Output Knowledge Created
This message transforms scattered data points into a coherent diagnosis. Before it, the team knew that throughput was lower than expected, that certain tiles failed, and that the spec was 4 PFLOPS. After it, they understand:
- The bottleneck is compute, not communication — but not in the usual sense. The compute units are underutilized because the workload shapes are too small to amortize kernel launch overhead and memory access costs.
- The gap is quantitative, not qualitative — the kernels achieve 70% of dense peak on large matrices. The problem is workload geometry, not kernel quality.
- Only two levers exist — grouped GEMM fusion and higher concurrency. Neither is easy to improve dramatically.
- The failing tiles are a concrete target — if the M128×N256 and M256×N128 tiles can be made to work, they would directly improve the compute-to-communication ratio.
- The efficiency numbers are sobering — 0.04% of peak during decode is not a bug to be fixed but a fundamental consequence of the model architecture and hardware constraints.
The Broader Significance
Message [msg 891] represents a turning point in the optimization effort. The earlier phases had been about making things work: installing drivers, resolving build issues, getting the model to run without crashing. This message marks the transition to understanding why performance is what it is. It is the moment when the team stops guessing and starts measuring against theory.

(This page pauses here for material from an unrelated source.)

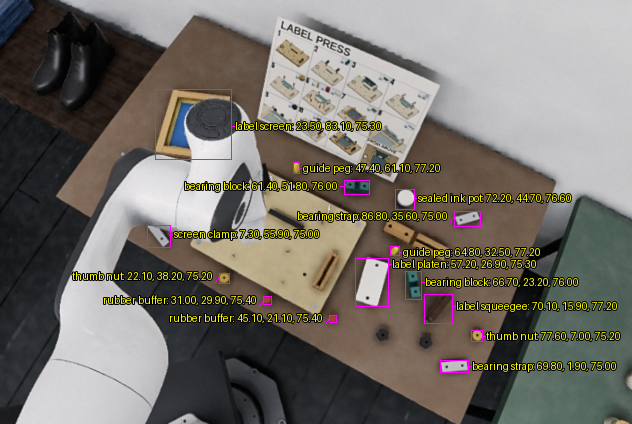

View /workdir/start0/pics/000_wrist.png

The message also demonstrates a valuable engineering practice: using wait time productively. The assistant had ~90 seconds while the server loaded. Instead of idling, it produced a synthesis that would guide the next phase of work. The "while waiting" framing is not an apology—it is a statement of intent. The analysis is important enough to write down even when there is no immediate action to take.

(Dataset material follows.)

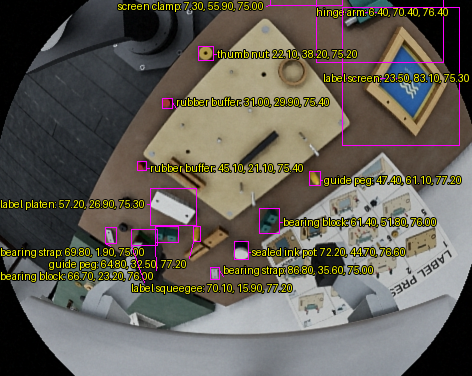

The subsequent messages in the session build directly on this foundation. The assistant goes on to tune server parameters, achieving a 28% throughput improvement, and then documents optimization approaches in a series of glb5improvement-xx.md files. But the core diagnosis from message [msg 891] remains unchanged: the model is compute-bound in the worst possible way, with tiny GEMMs that cannot saturate the GPU's enormous FP4 throughput. The optimizations that follow are all attempts to work around this fundamental constraint—by increasing concurrency, fusing operations, or finding kernel configurations that squeeze more efficiency from the hardware.
In the end, the message is a testament to the value of quantitative reasoning in performance engineering. It does not offer easy answers. It offers a precise description of the problem, grounded in arithmetic that anyone can verify. And that, often, is the most valuable contribution an engineer can make.